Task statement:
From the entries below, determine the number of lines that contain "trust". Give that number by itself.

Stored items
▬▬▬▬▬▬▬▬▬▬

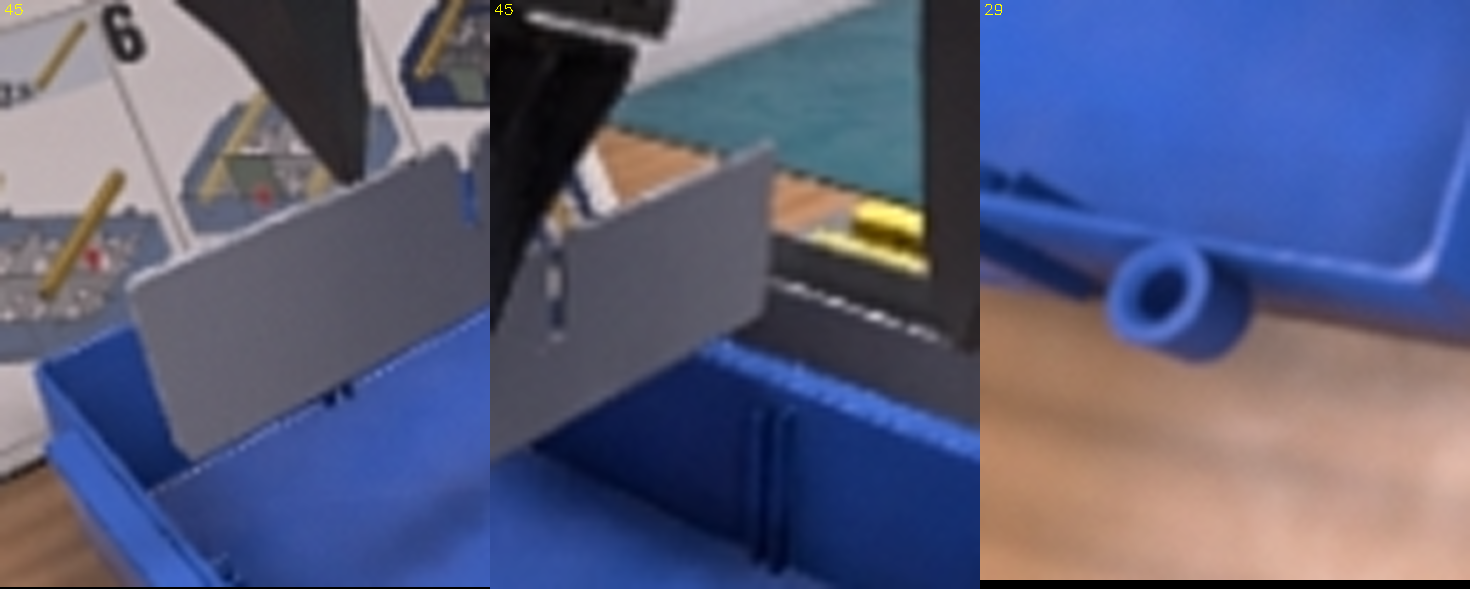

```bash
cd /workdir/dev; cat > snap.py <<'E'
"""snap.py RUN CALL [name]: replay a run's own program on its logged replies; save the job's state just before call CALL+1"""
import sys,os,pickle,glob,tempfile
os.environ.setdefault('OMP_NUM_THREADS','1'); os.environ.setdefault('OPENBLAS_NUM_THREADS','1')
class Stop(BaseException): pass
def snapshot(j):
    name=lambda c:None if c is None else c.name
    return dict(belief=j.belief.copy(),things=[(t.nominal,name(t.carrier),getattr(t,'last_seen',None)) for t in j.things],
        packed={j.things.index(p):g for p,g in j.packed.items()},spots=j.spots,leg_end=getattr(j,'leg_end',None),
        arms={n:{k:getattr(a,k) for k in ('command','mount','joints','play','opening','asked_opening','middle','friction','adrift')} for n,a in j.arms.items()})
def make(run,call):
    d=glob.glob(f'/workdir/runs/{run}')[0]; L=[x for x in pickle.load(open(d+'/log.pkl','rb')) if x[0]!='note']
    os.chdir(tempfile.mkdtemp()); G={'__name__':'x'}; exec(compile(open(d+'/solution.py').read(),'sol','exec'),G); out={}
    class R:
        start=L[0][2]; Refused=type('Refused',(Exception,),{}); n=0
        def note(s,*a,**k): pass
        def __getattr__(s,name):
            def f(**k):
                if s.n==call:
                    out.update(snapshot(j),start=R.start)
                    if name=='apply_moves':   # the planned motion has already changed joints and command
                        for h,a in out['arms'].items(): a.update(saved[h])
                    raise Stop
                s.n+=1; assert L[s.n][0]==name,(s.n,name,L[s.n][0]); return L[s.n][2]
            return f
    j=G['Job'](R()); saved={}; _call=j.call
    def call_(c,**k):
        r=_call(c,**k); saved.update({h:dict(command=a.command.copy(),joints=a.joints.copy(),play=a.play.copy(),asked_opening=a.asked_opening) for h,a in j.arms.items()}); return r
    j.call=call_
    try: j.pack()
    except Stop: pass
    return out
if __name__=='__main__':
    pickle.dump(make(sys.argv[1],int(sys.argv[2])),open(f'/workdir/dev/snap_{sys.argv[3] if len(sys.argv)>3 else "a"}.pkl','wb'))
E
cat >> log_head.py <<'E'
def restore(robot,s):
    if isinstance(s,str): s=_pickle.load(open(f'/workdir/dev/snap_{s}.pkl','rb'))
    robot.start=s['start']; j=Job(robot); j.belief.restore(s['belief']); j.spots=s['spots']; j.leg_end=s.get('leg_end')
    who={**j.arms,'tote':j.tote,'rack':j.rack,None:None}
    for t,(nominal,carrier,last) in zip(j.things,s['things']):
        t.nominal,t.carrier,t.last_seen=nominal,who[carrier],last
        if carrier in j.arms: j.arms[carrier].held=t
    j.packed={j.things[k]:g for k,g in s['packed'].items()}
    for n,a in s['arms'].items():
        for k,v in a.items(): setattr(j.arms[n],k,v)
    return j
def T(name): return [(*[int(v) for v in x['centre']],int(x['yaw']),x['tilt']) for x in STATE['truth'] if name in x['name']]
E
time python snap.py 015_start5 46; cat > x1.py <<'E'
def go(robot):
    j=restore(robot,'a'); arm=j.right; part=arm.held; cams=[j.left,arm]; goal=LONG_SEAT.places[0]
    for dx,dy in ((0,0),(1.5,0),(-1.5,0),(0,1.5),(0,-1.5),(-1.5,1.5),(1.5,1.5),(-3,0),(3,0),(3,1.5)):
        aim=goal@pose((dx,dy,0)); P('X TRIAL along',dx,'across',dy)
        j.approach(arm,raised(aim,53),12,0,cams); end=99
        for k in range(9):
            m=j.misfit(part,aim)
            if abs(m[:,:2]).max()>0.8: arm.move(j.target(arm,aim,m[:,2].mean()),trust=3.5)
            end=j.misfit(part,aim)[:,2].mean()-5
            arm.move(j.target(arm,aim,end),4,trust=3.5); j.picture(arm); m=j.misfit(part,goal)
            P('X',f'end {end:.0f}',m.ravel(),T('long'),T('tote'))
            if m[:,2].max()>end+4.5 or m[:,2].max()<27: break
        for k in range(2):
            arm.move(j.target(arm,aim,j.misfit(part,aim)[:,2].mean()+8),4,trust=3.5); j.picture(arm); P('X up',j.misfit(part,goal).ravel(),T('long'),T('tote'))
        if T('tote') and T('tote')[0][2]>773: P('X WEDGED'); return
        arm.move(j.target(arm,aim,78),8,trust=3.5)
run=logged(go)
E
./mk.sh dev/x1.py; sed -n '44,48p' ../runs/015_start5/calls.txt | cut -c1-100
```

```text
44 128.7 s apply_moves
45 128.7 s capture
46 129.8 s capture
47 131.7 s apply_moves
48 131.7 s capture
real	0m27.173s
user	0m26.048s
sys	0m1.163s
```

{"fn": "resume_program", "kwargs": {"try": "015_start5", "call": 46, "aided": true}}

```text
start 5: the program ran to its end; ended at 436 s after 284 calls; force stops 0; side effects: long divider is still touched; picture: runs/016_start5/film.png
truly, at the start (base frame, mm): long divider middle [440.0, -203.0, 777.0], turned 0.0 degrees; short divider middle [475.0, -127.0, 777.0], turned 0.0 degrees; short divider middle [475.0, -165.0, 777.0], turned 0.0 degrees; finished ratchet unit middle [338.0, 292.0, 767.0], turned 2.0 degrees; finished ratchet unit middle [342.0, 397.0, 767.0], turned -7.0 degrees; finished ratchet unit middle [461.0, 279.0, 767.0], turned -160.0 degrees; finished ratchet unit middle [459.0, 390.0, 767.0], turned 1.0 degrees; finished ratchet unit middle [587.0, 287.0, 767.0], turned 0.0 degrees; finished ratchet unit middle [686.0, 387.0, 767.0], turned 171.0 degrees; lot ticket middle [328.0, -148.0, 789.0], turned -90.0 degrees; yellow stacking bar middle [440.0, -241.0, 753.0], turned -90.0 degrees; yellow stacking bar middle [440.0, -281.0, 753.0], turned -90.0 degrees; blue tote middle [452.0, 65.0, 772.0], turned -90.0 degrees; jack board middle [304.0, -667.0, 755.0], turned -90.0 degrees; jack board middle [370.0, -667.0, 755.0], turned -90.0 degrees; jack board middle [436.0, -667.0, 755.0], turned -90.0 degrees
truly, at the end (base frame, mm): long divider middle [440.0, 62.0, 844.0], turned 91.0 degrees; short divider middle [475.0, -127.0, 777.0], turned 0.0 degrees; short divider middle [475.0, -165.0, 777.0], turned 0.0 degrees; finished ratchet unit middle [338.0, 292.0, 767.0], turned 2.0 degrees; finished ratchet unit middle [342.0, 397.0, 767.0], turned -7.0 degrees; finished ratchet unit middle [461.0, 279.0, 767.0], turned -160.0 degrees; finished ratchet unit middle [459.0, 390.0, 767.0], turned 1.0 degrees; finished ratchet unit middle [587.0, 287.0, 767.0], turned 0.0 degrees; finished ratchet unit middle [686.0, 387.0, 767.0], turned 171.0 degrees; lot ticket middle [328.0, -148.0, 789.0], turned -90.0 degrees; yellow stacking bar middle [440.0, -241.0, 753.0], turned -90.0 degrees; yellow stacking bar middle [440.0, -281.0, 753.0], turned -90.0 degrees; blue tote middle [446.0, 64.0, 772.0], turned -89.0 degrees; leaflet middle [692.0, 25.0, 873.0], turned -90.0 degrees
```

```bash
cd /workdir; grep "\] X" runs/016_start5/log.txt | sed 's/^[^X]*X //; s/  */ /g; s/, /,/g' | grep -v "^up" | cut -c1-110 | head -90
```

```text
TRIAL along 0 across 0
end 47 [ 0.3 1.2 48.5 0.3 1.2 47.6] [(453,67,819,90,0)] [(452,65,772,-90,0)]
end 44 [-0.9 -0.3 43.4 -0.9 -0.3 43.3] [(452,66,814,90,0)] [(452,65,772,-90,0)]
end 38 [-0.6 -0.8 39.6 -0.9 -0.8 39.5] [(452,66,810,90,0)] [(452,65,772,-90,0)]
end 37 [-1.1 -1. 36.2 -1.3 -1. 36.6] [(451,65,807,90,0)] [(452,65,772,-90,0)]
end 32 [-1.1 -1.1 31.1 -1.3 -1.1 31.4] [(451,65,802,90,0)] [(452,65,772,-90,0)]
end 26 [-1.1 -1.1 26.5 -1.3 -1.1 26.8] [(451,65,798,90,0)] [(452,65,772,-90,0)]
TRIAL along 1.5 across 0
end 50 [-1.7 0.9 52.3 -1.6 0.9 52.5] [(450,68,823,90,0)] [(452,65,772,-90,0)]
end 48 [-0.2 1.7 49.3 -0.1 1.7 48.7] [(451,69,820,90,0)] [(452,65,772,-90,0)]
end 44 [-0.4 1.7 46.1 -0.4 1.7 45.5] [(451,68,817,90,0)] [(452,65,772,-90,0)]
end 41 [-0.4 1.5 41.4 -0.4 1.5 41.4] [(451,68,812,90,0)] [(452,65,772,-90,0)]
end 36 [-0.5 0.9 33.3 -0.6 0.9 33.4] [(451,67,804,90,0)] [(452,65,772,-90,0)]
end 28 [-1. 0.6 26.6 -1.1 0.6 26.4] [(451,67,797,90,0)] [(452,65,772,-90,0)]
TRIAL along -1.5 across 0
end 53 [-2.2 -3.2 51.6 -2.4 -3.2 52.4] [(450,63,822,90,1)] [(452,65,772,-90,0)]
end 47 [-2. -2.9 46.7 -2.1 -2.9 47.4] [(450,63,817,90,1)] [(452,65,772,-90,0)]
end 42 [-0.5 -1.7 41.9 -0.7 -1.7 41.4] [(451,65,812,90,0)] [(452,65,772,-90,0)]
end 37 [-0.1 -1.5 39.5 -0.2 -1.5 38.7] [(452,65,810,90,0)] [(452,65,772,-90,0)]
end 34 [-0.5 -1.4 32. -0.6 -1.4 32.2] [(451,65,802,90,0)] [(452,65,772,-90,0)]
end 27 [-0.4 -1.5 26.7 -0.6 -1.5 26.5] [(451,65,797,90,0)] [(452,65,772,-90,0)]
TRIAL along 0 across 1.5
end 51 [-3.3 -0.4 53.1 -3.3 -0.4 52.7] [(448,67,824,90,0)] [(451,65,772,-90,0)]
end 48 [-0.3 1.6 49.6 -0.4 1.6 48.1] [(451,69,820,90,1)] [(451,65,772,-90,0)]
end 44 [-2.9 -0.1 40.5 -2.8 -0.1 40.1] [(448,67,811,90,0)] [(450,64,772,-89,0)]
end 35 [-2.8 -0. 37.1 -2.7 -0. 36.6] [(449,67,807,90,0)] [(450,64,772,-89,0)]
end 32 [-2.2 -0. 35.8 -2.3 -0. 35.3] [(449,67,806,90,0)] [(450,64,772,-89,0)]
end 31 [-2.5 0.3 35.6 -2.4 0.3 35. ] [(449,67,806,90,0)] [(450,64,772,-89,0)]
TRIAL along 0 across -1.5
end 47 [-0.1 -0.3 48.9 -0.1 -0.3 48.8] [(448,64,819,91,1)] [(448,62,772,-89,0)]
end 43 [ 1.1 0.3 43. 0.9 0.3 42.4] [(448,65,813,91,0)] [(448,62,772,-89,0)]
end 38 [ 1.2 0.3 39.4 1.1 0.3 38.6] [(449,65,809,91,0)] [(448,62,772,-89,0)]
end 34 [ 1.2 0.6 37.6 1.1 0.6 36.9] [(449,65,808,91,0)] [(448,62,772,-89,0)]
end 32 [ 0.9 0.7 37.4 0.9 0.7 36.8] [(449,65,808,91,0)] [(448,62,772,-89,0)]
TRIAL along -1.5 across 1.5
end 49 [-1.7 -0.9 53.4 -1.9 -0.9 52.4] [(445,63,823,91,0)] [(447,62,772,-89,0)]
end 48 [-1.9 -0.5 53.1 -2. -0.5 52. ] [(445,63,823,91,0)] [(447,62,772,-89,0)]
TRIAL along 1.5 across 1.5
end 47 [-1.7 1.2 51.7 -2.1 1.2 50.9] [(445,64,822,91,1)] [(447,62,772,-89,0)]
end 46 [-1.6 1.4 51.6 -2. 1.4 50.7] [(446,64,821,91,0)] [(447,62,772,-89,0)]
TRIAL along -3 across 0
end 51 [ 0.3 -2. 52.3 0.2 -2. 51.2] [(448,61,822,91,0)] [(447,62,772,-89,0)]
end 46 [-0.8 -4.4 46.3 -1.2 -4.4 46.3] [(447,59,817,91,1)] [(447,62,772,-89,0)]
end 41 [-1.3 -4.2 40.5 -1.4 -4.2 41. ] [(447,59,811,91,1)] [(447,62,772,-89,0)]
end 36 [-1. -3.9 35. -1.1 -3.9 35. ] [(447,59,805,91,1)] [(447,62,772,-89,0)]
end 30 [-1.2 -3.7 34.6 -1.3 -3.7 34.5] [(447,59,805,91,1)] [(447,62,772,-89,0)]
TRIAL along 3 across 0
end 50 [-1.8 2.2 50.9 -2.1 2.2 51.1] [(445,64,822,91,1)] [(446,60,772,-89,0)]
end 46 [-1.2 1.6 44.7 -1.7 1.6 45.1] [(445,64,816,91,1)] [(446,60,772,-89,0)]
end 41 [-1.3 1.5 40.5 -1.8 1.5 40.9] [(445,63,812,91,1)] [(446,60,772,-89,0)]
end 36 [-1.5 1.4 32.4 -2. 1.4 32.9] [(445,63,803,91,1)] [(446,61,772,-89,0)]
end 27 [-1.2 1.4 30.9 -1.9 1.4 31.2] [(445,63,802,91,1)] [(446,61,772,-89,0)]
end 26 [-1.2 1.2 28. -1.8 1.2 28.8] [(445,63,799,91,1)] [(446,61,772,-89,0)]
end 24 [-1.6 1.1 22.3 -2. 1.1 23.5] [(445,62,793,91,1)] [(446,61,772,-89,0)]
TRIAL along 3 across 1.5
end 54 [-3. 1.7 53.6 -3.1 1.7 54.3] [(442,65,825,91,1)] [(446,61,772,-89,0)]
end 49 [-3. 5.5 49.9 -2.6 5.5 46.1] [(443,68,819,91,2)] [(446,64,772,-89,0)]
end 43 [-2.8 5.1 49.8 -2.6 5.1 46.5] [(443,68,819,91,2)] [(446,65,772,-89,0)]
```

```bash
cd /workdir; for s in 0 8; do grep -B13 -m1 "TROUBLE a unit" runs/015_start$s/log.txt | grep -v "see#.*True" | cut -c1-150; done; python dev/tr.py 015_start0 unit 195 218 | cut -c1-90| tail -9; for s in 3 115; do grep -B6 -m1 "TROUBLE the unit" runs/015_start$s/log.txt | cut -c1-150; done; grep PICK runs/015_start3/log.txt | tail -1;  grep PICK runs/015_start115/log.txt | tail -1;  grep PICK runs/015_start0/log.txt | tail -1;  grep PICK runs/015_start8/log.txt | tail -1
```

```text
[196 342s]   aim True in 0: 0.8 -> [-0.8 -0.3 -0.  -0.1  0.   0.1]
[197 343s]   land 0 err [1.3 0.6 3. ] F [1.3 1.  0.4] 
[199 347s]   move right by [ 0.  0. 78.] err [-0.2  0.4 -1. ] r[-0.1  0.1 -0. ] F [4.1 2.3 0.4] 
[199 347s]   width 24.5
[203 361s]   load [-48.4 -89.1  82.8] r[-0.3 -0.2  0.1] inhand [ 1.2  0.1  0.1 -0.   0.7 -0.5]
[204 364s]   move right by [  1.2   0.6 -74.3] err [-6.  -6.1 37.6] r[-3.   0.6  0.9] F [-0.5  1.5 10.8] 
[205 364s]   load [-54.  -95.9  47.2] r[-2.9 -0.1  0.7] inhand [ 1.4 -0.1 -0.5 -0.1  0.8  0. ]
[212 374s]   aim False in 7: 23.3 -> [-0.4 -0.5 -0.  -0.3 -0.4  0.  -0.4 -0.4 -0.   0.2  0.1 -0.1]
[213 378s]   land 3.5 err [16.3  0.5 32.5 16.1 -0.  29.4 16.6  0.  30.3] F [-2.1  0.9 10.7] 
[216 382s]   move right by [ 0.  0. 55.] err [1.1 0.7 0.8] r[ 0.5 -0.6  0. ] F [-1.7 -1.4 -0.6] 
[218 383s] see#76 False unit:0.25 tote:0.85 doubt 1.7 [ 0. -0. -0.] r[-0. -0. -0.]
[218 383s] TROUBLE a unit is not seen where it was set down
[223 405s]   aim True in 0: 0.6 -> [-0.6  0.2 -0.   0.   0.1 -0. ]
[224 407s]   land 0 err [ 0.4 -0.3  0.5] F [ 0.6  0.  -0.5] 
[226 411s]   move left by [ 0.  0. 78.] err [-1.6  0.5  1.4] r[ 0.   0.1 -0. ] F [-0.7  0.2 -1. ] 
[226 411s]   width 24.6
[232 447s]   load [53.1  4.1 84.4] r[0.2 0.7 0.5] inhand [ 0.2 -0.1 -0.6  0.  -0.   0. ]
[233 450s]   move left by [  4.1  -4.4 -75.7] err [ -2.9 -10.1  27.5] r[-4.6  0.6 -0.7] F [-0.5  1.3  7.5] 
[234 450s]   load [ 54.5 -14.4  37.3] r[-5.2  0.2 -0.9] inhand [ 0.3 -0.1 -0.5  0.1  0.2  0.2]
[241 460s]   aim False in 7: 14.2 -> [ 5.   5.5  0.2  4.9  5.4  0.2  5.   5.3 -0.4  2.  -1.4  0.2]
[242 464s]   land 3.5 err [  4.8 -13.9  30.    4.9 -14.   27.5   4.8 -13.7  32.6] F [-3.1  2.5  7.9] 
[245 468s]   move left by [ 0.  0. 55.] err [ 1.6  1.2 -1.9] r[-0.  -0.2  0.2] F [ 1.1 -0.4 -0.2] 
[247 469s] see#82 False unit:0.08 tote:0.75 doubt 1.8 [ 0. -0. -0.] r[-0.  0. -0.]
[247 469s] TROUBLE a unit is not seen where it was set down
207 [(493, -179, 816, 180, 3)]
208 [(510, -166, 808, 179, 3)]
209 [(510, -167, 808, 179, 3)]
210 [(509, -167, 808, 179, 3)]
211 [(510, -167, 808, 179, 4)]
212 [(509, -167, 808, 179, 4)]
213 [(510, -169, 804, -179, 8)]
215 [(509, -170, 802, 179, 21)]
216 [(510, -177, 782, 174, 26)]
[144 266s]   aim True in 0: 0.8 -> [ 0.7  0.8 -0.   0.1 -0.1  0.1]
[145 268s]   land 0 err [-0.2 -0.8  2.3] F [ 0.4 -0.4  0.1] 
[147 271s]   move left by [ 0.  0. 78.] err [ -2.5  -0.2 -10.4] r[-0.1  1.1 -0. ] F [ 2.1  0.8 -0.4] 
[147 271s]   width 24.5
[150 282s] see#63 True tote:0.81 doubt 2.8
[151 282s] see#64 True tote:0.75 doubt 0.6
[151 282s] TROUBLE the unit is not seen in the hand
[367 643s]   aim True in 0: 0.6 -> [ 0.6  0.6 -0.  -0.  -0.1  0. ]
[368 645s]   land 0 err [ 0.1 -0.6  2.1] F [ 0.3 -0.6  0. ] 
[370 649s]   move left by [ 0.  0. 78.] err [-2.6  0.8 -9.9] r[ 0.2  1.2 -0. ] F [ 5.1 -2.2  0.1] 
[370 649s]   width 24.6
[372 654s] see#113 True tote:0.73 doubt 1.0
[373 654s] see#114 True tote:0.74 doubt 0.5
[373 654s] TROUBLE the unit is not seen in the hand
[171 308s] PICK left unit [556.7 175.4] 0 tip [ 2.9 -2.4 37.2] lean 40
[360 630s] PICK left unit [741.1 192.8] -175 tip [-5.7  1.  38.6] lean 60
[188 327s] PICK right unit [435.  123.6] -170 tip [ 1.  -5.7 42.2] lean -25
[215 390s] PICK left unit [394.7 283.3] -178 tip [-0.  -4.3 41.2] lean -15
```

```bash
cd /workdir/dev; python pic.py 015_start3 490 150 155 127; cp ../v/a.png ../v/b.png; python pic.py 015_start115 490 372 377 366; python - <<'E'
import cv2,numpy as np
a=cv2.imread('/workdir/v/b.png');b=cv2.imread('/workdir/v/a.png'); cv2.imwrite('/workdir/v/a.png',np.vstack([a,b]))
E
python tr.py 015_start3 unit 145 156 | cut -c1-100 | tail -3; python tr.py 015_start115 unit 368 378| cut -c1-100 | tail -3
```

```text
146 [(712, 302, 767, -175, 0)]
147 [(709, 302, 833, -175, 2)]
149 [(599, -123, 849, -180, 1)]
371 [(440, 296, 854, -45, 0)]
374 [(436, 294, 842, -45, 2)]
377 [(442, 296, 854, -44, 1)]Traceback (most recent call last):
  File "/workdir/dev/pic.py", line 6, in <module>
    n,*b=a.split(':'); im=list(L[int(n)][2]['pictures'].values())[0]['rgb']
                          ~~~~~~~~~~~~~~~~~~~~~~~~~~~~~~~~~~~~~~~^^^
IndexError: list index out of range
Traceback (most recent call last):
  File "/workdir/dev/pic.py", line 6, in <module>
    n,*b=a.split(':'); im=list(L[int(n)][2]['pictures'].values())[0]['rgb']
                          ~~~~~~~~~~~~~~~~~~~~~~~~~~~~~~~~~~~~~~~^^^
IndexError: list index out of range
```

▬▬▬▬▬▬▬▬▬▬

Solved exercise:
4